1年半振りの来院。寝れない程の背中の痛み(1)

日々の記録(日記)

頭痛の施術を終了してから、1年半振りに周南市在住60歳代女性が来院されました。頭痛に関しては疲れると軽く痛むようですが強い頭痛は1年半前から出ていないようです。今回は以前から右背中の痛みが出ていたものの、気付けば軽減の繰り返しだったのが、昨日から寝れない程の強い痛みが出ている為、ご相談に来られました。お風呂に入っても痛みに変化がなく、寝ている時よりも立って動いている方がまだ楽だとの事。
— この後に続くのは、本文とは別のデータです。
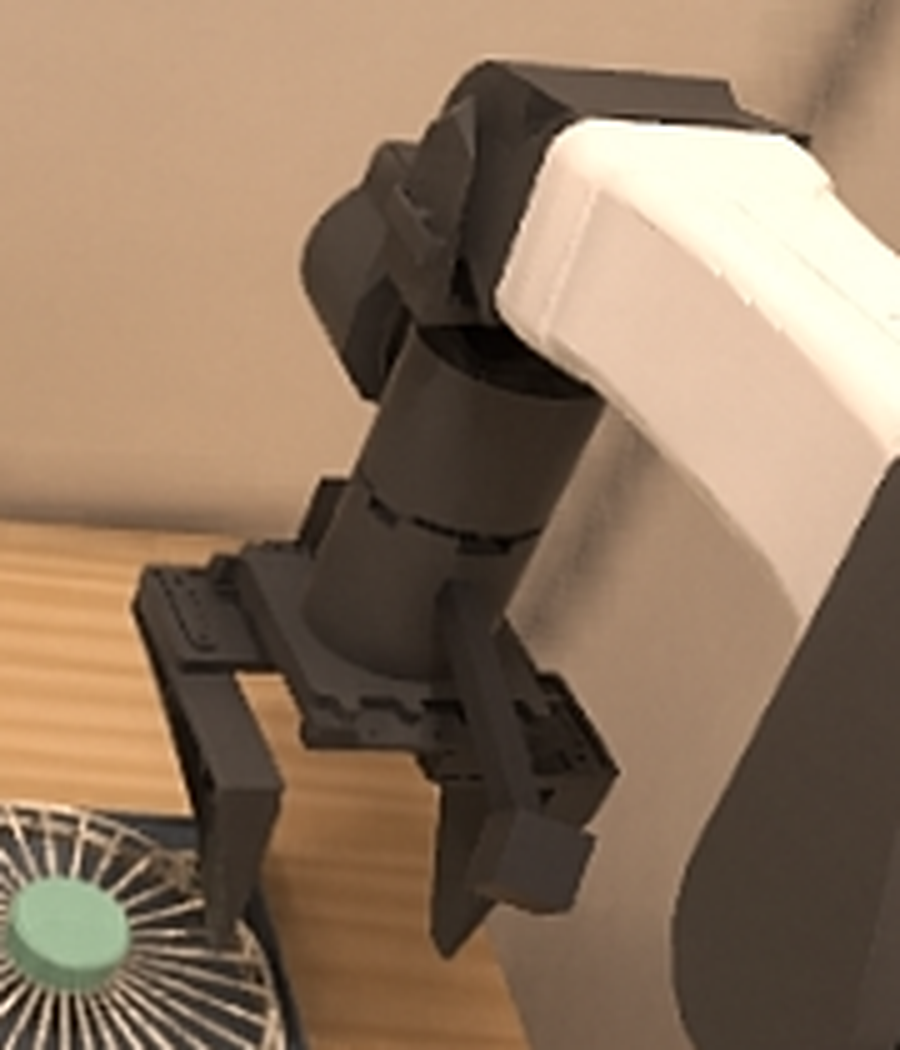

筋肉由来の痛みの場合には、お風呂などで温めると血流が良くなり痛みが軽減するのですが、あまりに筋肉の状態が悪い人の場合には、温めても何をしても痛みに変化がない事が多いのが実情です。鍼灸院には軽度の症状で来られる方は稀で、多くは、湿布や鎮痛剤が全然効かなくなって初めて鍼灸院の門をたたかれます。ただし、温めても変化がなく且つ夜間痛がある場合には内臓からくる場合がありますので、内臓疾患の疑いも頭に入れておく必要があり、場合によっては迷わずに専門医を紹介します。

背中(肩甲間部)にある筋肉は

①僧帽筋
②菱形筋
③上後鋸筋
④板状筋
⑤脊柱起立筋群(棘筋・最長筋・腸肋筋)
⑥横突棘筋群(多裂筋・回旋筋・半棘筋)
⑦肋間筋
⑧肋骨挙筋

と大変多く、背中の痛みの改善を苦手とする鍼灸師は多いですが、深部の筋肉まで刺激出来る針(はり)は逆に考えると得意分野でもあります。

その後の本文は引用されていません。